In 2021, the first food modified using this method was introduced in the market: a tomato enhanced to contain gamma-aminobutyric acid (GABA), which was sold in Japan.

NGTs vs. GMOs. There’s a debate about whether to use CRISPR to edit genes in food and whether this should be classified in the same way as transgenes or genetically modified organisms (GMOs). The use of CRISPR for food gene editing is considered to be part of new genomic technologies (NGTs).

The main difference between “traditional” GMOs and NGTs using CRISPR lies in how the organism’s genetic structure is modified. Traditional GMO technology involves inserting external genes into organisms. CRISPR, on the other hand, works in a more “subtle” way by making changes to existing genes in the organism's DNA.
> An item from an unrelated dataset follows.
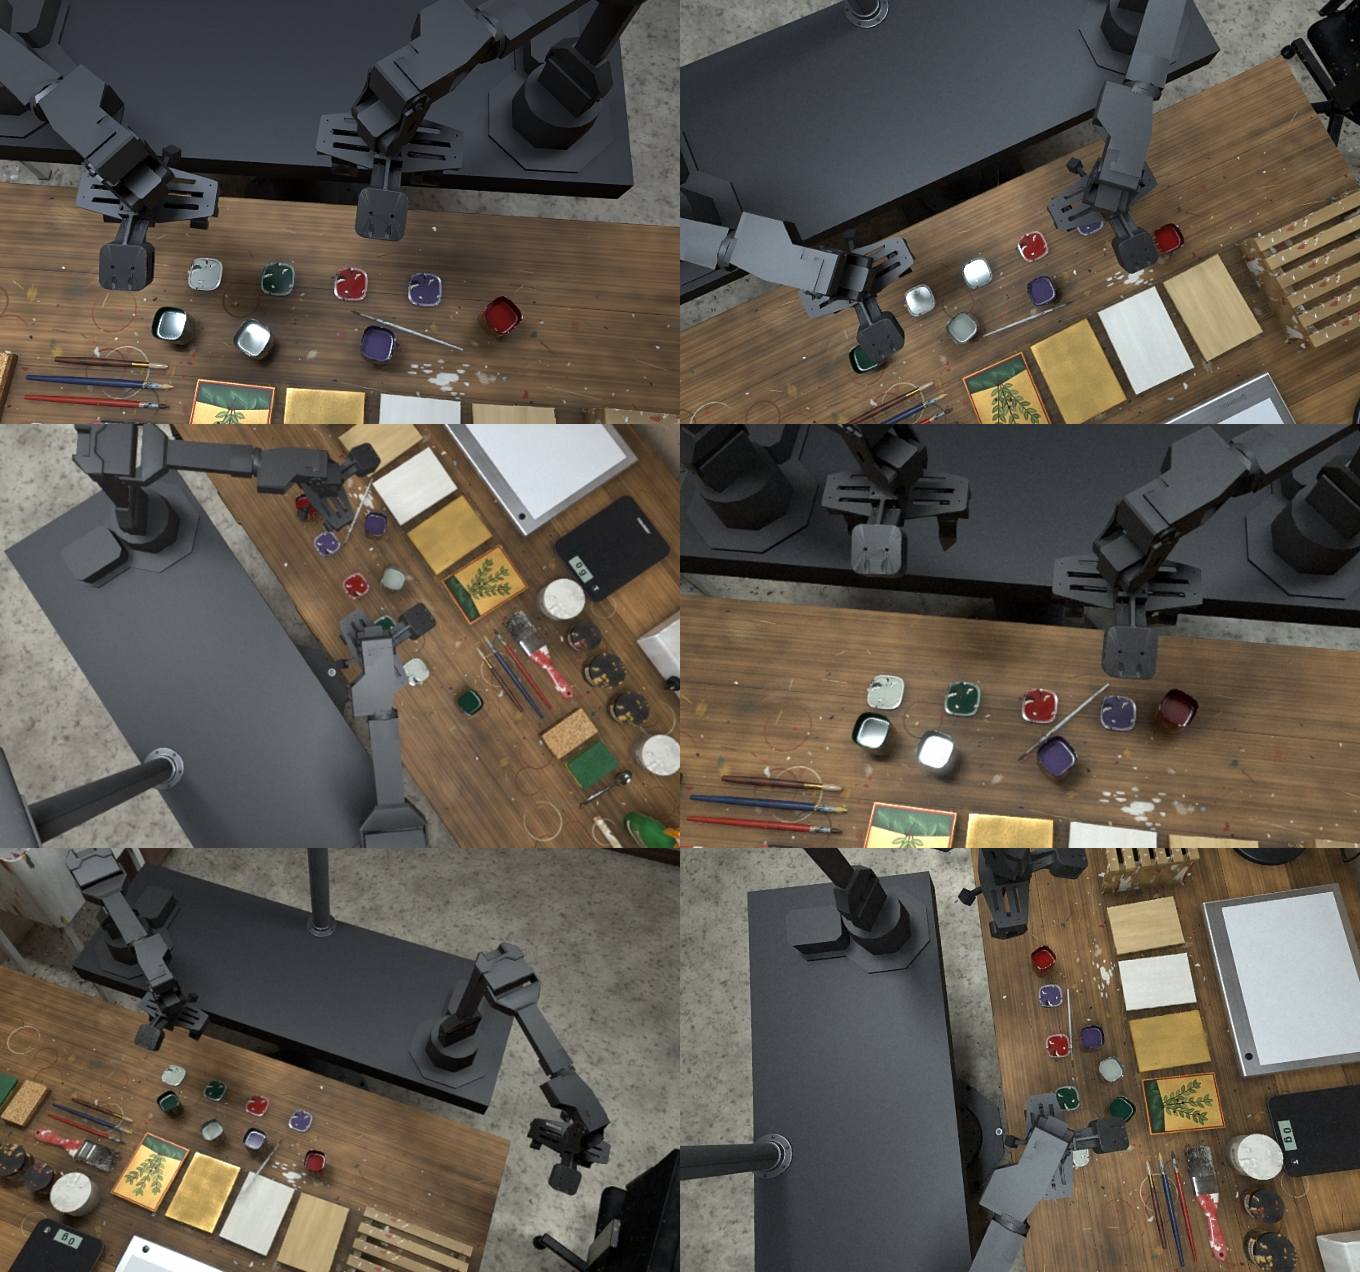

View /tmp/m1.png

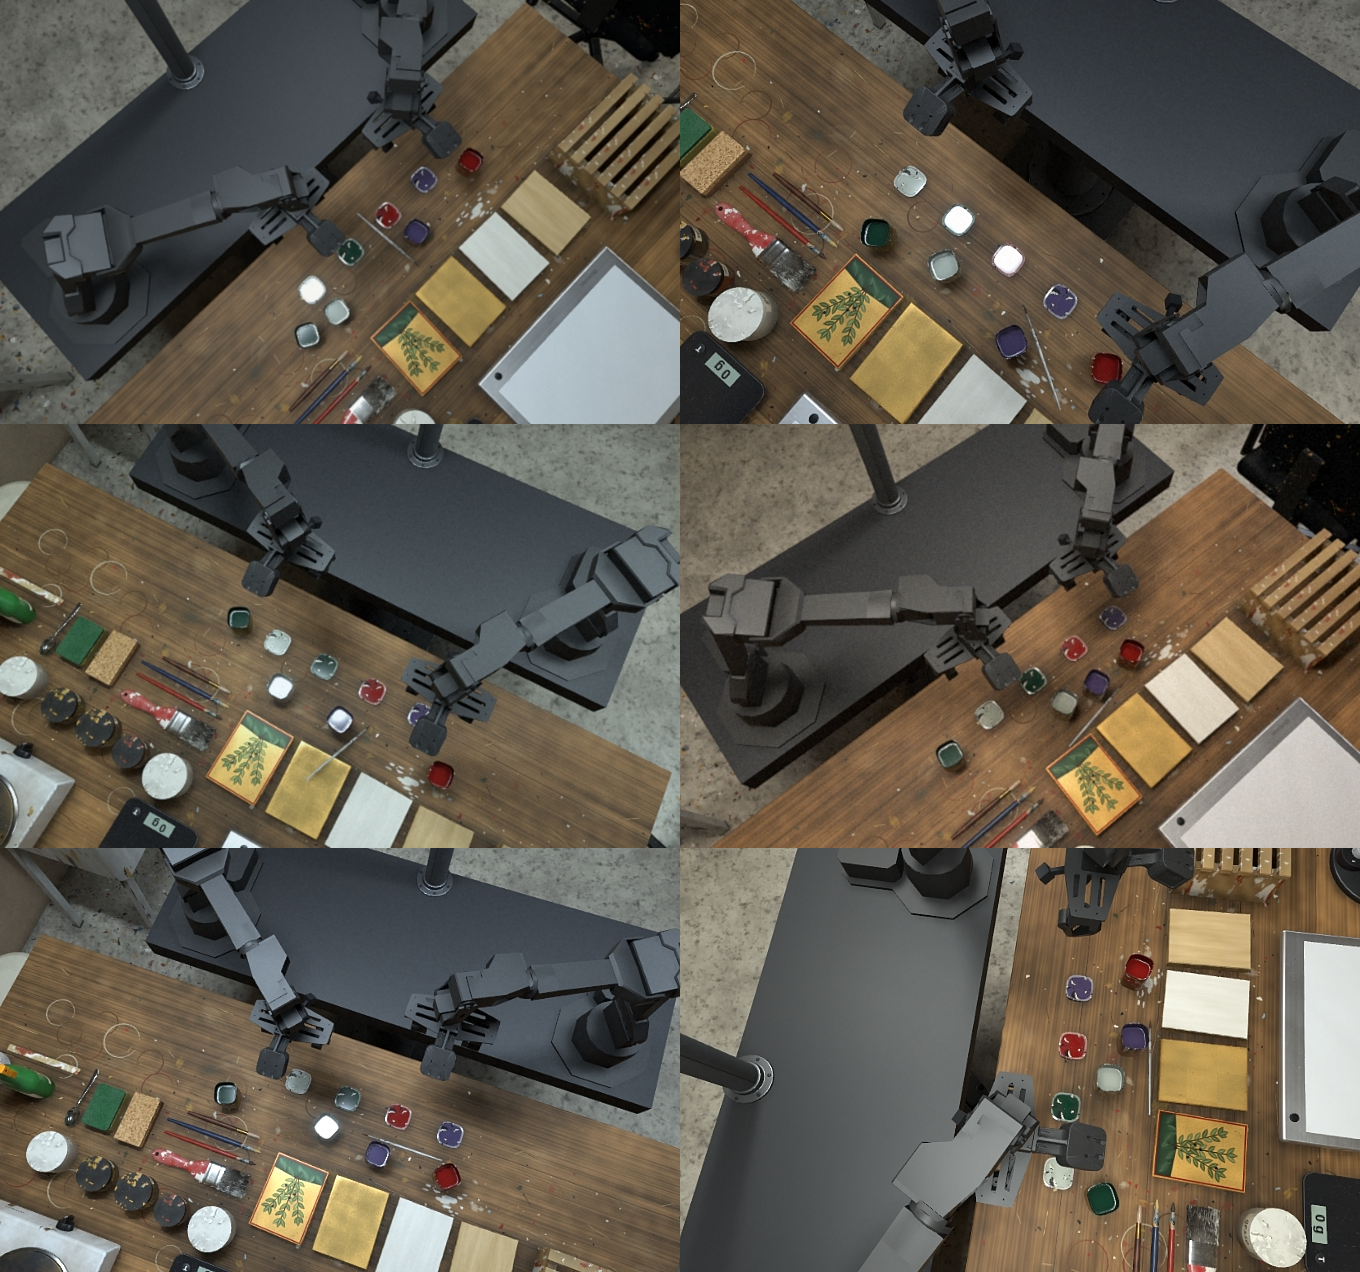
Not just a matter of terminology. While there's an debate around terminology, the issue may have broader implications in at least two ways. The first concerns how we perceive this genetically modified food. The discussion on GMOs is already highly polarized. Linking these two concepts seems likely to involve a simplistic analysis based on analogies rather than an objective assessment of the pros and cons of similar technologies.

The second implication is legal. Governments worldwide have been creating laws regarding genetically modified organisms for years. Deciding whether or not to classify NGTs as transgenic from a legal standpoint could either facilitate their approval for sale or complicate the process.